At the evaluation stage
Contracting authorities may also integrate compliance with MSA within the evaluation criteria. Contracting authorities have a reasonably wide discretion as to what to include within the criteria, provided that the criteria relate to the subject matter of the contract. Regulation 67(3)(a) PCR 2015 provides that:
“Such criteria may comprise, for example, quality, including technical merit, aesthetic and functional characteristics, accessibility, design for all users, social, environmental and innovative characteristics and trading and its conditions”.
Regulation 67(5) PCR 2015 also provides that:
“Award criteria shall be considered to be linked to the subject-matter of the public contract where they relate to the works, supplies or services to be provided under that contract in any respect and at any stage of their life cycle, including factors involved in:
(a) the specific process of production, provision or trading of those works, supplies or services, or
(b) a specific process for another stage of their life cycle, even where those factors do not form part of their material substance.”
Award criteria which related, for example, to the steps taken to ensure the absence of forced labour or trafficking from the supply chains of goods to be supplied under the procurement, would be likely to be sufficiently linked to the subject matter of the contract.

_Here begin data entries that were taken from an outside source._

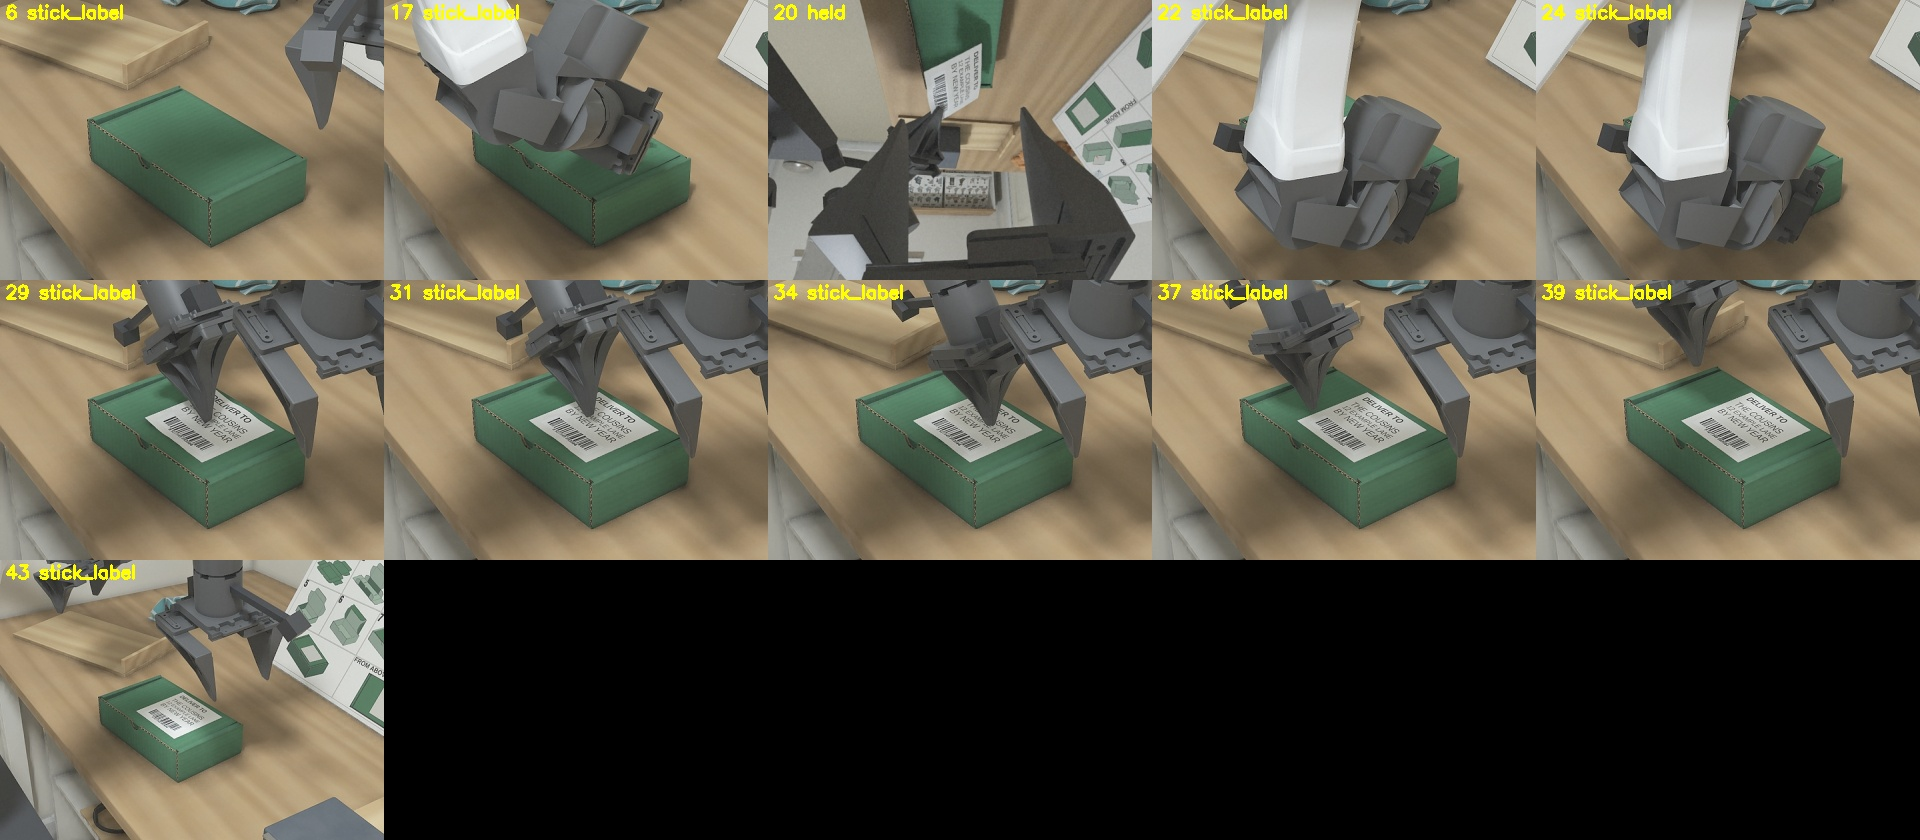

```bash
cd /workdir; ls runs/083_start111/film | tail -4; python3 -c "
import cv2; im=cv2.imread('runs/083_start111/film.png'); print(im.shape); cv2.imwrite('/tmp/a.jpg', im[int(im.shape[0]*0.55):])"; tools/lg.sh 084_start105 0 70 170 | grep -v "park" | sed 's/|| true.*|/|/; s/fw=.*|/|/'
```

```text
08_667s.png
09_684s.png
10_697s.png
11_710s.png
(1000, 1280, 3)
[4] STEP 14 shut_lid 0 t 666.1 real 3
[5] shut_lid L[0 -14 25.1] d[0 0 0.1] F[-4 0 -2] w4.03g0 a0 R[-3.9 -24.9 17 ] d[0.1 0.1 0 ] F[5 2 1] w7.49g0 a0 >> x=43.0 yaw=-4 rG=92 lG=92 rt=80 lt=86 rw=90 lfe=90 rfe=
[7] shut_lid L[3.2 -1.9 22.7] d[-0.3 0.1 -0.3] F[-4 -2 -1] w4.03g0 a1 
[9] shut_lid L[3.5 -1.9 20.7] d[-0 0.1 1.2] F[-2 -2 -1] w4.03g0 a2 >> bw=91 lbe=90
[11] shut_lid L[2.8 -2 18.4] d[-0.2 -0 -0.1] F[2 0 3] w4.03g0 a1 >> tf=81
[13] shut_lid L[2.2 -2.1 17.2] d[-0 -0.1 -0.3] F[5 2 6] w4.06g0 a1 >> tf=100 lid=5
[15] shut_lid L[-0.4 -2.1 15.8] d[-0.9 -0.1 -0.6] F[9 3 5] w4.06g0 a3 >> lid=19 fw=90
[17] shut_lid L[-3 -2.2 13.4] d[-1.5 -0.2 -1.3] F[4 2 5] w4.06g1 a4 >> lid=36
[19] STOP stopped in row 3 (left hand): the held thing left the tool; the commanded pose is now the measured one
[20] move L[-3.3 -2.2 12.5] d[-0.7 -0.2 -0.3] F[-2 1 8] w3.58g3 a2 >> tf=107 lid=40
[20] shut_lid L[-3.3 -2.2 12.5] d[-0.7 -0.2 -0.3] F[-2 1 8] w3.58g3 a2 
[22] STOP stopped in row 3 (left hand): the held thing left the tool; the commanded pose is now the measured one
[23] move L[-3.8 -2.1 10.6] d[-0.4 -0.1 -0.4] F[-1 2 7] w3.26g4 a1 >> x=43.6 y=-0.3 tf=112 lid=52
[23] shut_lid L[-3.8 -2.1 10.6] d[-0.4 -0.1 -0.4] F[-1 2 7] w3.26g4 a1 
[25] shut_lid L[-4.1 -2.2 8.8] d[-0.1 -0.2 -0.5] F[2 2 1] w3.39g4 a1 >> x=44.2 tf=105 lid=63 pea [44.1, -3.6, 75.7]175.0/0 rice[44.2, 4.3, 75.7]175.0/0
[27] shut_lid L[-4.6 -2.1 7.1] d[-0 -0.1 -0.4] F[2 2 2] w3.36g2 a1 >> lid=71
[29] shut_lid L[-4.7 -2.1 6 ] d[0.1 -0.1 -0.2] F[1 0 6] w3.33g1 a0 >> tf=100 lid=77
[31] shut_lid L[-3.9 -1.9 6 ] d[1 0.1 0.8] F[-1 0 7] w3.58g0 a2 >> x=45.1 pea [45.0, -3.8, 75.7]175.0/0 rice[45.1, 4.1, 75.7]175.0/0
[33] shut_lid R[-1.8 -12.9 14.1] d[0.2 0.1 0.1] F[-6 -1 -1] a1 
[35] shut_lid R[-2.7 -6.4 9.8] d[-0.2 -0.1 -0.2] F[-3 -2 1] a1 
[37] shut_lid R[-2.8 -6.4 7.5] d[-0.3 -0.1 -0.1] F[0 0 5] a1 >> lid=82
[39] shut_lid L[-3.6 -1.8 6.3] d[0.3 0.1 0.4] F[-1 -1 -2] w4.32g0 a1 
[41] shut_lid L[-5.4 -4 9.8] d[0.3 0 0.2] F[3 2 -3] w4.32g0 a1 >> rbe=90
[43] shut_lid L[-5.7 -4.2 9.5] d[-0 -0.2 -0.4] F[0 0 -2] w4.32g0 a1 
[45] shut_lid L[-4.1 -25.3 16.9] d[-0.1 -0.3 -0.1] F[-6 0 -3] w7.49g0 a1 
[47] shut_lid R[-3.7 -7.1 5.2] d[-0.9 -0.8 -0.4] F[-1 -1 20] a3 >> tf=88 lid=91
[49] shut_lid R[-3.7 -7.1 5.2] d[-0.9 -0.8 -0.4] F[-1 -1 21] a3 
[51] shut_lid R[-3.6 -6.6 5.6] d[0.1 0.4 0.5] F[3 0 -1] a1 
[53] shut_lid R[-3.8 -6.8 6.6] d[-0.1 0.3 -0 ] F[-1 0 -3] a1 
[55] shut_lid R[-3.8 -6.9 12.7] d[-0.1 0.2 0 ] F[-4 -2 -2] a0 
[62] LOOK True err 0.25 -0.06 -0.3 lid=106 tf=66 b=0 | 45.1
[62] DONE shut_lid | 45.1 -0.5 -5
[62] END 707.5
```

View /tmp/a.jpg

Therefore, alongside the usual questions relating to health and safety, and the usual requirement to produce a copy of a bidder’s anti-bribery and corruption policy, authorities may request evidence of compliance with the MSA, in the form of a bidder’s TISC statement, if the MSA applies to it. If so, a bidder that did not supply sufficient evidence would lose points accordingly. If contracting authorities were unsure of the evidence provided, under regulation 67(8) PCR 2015, the authority may seek to verify the evidence (although given that TISC statements are required to be published on an organisation’s website, this should be a simple step).
In theory, a contracting authority may go beyond the simple pass/fail criteria, for example by scoring the content of a TISC statement. One method to do so might be to compare the contents of the statement against (non-binding) government guidance as to the type of information that should be included in a TISC statement (such as the organisation’s anti-slavery policies, a risk assessment of its supply chain and details of any training given to staff).
However, given that risks and compliance functions will vary greatly according to factors such as the size of an organisation and the jurisdictions and sectors that it operates in, any meaningful scoring of a bidder’s TISC statement may be difficult to carry out objectively. This may deter authorities from attempting such an exercise, or leave those that do open to potential challenge by unsuccessful bidders.
What does this mean for businesses contracting with the public sector?
The MSA has a wide application. All businesses operating in the UK, whether or not they are UK-based, should be aware of whether the MSA applies to them, and if so, what they need to do to comply with it. For those that contract with the public sector, a failure to comply could lead to exclusion at the qualification stage.
It remains to be seen whether contracting authorities will go a step further, to including this within evaluation criteria, either as a pass/fail or by scoring the content of a TISC statement. Whether or not they do, reputational or other considerations (such as the influence of ethical investors) will for many prove a powerful driver to ensure that compliance functions address the risks of forced labour or trafficking, as part of an integrated approach to managing supply chain risk.